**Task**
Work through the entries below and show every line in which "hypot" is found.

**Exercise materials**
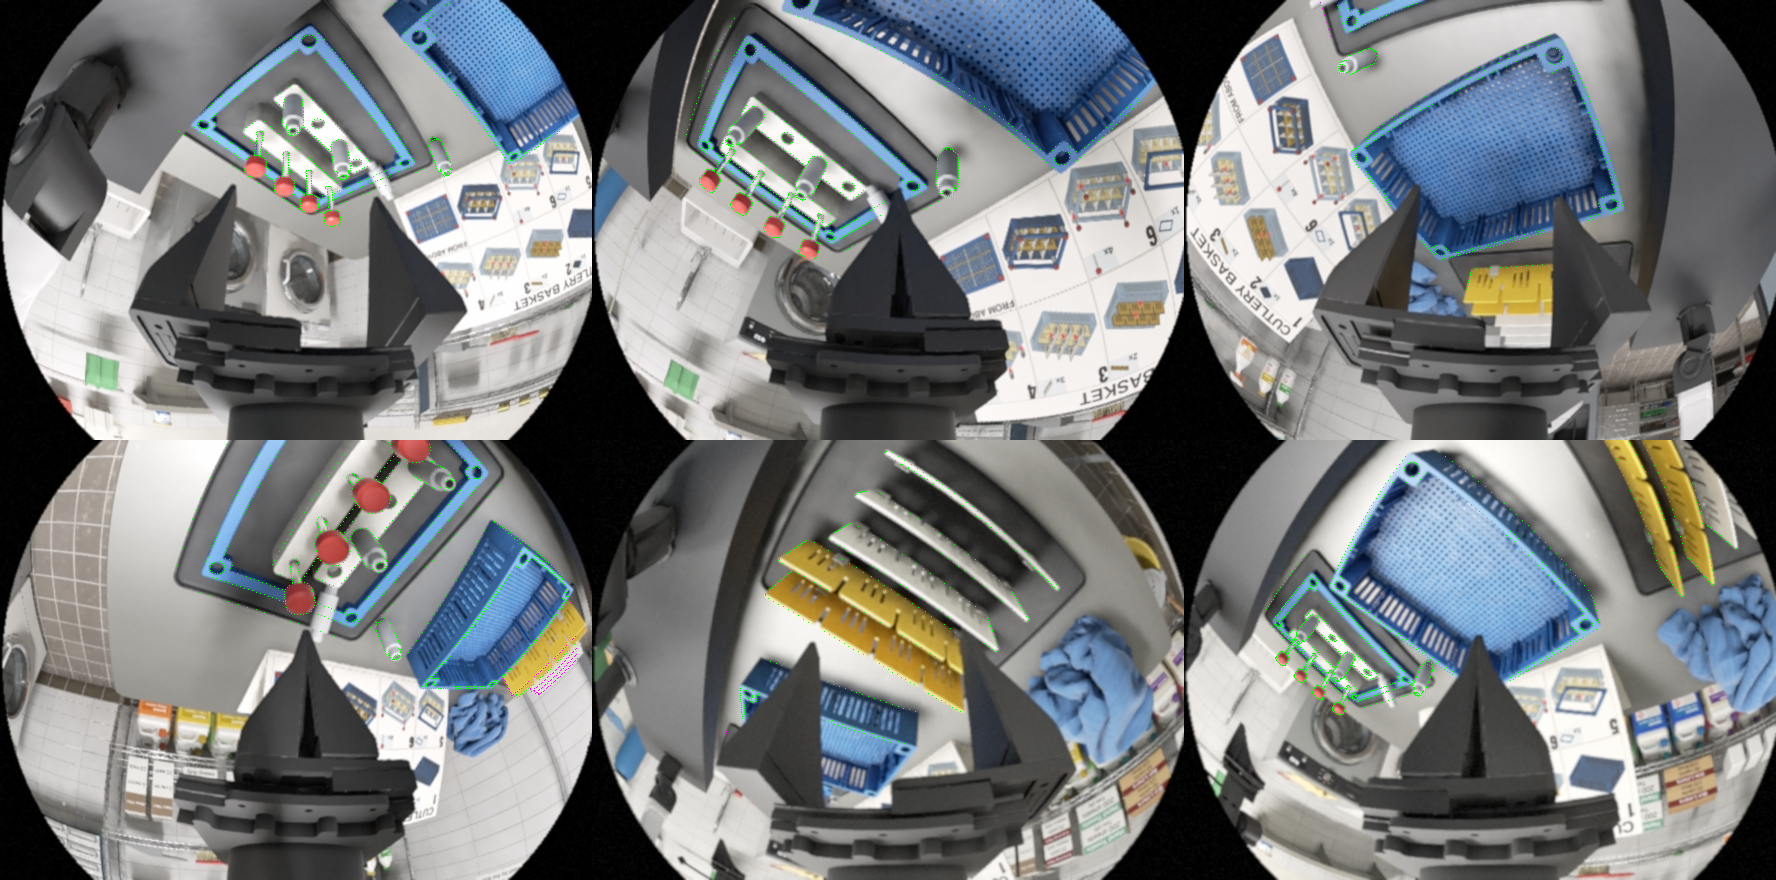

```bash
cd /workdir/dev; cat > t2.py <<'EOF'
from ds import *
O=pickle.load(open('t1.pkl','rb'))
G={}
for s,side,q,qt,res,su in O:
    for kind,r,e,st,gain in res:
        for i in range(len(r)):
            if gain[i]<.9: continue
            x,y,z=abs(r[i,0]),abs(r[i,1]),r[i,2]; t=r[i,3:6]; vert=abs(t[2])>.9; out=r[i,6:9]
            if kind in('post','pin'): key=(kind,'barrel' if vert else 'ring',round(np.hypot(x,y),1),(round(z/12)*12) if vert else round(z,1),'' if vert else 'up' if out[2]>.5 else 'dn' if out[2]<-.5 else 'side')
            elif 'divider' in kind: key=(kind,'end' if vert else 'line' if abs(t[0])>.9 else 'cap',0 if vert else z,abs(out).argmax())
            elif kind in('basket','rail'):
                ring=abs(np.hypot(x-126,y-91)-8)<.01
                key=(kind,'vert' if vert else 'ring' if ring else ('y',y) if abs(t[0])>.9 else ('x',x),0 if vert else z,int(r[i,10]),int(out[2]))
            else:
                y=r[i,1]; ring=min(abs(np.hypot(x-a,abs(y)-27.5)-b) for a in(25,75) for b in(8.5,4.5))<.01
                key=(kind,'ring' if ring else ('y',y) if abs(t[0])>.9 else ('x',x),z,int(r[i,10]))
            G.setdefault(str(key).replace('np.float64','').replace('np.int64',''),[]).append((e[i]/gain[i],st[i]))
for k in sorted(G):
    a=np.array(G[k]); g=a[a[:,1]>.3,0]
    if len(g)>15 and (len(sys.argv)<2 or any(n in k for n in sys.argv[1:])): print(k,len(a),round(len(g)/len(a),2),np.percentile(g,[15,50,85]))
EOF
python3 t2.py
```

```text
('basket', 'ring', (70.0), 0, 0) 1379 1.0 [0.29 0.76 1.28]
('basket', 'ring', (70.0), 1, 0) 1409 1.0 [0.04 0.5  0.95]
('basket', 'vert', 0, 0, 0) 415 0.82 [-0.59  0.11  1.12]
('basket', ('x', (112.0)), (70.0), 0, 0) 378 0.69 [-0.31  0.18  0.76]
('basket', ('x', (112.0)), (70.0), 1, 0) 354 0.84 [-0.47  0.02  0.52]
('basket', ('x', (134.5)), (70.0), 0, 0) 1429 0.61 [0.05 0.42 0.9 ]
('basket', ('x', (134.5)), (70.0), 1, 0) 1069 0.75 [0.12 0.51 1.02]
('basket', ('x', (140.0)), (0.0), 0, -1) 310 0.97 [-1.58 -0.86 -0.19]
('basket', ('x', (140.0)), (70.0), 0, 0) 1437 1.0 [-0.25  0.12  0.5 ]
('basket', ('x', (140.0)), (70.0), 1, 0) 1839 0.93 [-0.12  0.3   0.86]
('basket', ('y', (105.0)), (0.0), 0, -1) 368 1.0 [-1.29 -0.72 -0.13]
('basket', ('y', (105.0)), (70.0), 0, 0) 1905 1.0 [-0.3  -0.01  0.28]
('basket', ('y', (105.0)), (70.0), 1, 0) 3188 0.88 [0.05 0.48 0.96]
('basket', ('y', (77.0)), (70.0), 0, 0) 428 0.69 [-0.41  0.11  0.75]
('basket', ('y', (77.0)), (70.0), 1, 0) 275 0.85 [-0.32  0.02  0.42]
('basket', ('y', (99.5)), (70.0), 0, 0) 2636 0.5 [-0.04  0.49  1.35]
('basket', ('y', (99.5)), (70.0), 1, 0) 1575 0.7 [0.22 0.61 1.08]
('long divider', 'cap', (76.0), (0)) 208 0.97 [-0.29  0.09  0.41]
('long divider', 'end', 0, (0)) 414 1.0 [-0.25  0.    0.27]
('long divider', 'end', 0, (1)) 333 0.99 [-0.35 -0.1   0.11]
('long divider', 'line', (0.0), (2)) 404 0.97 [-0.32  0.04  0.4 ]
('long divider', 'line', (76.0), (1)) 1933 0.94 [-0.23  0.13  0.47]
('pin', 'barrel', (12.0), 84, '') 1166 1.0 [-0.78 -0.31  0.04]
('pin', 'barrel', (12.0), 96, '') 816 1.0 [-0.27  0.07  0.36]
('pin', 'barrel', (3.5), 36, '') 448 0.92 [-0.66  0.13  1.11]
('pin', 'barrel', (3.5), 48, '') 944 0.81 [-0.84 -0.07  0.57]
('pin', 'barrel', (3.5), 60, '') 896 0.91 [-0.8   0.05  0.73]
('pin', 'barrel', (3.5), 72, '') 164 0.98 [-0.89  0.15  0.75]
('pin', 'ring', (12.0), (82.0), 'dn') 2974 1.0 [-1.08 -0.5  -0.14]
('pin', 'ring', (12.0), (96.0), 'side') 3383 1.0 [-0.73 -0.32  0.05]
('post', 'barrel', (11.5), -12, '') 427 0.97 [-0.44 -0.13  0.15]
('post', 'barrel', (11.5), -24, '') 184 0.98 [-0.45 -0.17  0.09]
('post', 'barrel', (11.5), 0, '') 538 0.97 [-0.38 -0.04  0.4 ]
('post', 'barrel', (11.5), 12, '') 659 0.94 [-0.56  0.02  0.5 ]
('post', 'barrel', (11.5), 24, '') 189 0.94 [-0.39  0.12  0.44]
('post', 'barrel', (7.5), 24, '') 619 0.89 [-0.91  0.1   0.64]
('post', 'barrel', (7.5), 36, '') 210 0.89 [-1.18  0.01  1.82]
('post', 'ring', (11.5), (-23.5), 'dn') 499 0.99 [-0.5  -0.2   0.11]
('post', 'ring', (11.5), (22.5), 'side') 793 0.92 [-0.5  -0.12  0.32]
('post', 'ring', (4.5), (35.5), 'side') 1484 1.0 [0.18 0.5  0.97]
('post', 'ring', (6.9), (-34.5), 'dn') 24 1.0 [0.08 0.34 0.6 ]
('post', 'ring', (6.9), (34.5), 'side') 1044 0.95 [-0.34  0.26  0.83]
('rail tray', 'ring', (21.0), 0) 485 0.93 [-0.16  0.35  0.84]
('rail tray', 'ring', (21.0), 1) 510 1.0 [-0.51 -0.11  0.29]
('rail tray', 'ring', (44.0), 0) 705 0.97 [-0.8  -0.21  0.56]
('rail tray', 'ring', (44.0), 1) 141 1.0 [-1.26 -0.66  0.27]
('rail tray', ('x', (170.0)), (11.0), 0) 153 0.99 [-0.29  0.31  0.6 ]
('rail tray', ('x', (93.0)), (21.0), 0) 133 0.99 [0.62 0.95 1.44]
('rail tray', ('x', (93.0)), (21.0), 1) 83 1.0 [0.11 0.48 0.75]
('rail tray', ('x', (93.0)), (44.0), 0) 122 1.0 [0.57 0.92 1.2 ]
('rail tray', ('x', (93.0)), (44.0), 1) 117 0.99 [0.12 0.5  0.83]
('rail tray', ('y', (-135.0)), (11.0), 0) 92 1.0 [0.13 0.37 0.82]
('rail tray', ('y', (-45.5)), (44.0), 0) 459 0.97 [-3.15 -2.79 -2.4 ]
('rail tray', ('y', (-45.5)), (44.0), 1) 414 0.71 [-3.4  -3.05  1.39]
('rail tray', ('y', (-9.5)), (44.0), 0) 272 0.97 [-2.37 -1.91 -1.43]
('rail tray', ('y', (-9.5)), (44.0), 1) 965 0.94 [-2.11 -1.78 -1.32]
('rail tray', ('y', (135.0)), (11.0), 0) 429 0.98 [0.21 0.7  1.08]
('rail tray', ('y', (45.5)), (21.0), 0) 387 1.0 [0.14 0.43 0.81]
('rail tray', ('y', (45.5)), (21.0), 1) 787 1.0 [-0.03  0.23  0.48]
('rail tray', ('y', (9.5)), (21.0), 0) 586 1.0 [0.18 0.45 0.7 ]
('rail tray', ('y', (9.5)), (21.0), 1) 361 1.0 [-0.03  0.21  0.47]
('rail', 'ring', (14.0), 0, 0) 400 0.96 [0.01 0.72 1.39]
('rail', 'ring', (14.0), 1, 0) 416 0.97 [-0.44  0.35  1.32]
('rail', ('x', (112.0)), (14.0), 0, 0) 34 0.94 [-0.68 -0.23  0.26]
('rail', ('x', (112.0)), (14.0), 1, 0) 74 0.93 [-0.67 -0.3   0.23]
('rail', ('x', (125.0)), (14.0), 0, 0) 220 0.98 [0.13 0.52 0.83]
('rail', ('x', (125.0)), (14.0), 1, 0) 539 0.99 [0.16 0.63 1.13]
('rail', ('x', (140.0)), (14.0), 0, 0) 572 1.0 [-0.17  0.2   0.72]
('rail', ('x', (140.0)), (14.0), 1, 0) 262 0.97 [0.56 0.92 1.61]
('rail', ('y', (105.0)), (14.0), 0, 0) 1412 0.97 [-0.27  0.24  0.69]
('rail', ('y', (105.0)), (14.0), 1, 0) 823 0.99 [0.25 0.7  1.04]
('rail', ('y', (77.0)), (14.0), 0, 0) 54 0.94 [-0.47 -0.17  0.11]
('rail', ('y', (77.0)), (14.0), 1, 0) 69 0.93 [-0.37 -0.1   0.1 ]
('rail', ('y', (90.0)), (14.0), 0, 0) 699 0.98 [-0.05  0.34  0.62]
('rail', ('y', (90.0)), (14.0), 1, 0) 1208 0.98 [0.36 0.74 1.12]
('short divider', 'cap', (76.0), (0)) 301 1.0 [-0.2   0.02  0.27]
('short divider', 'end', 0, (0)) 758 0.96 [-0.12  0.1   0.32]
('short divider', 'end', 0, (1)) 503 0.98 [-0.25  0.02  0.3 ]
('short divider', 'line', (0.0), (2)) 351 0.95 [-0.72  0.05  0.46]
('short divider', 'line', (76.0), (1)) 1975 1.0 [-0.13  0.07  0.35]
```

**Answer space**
            if kind in('post','pin'): key=(kind,'barrel' if vert else 'ring',round(np.hypot(x,y),1),(round(z/12)*12) if vert else round(z,1),'' if vert else 'up' if out[2]>.5 else 'dn' if out[2]<-.5 else 'side')
                ring=abs(np.hypot(x-126,y-91)-8)<.01
                y=r[i,1]; ring=min(abs(np.hypot(x-a,abs(y)-27.5)-b) for a in(25,75) for b in(8.5,4.5))<.01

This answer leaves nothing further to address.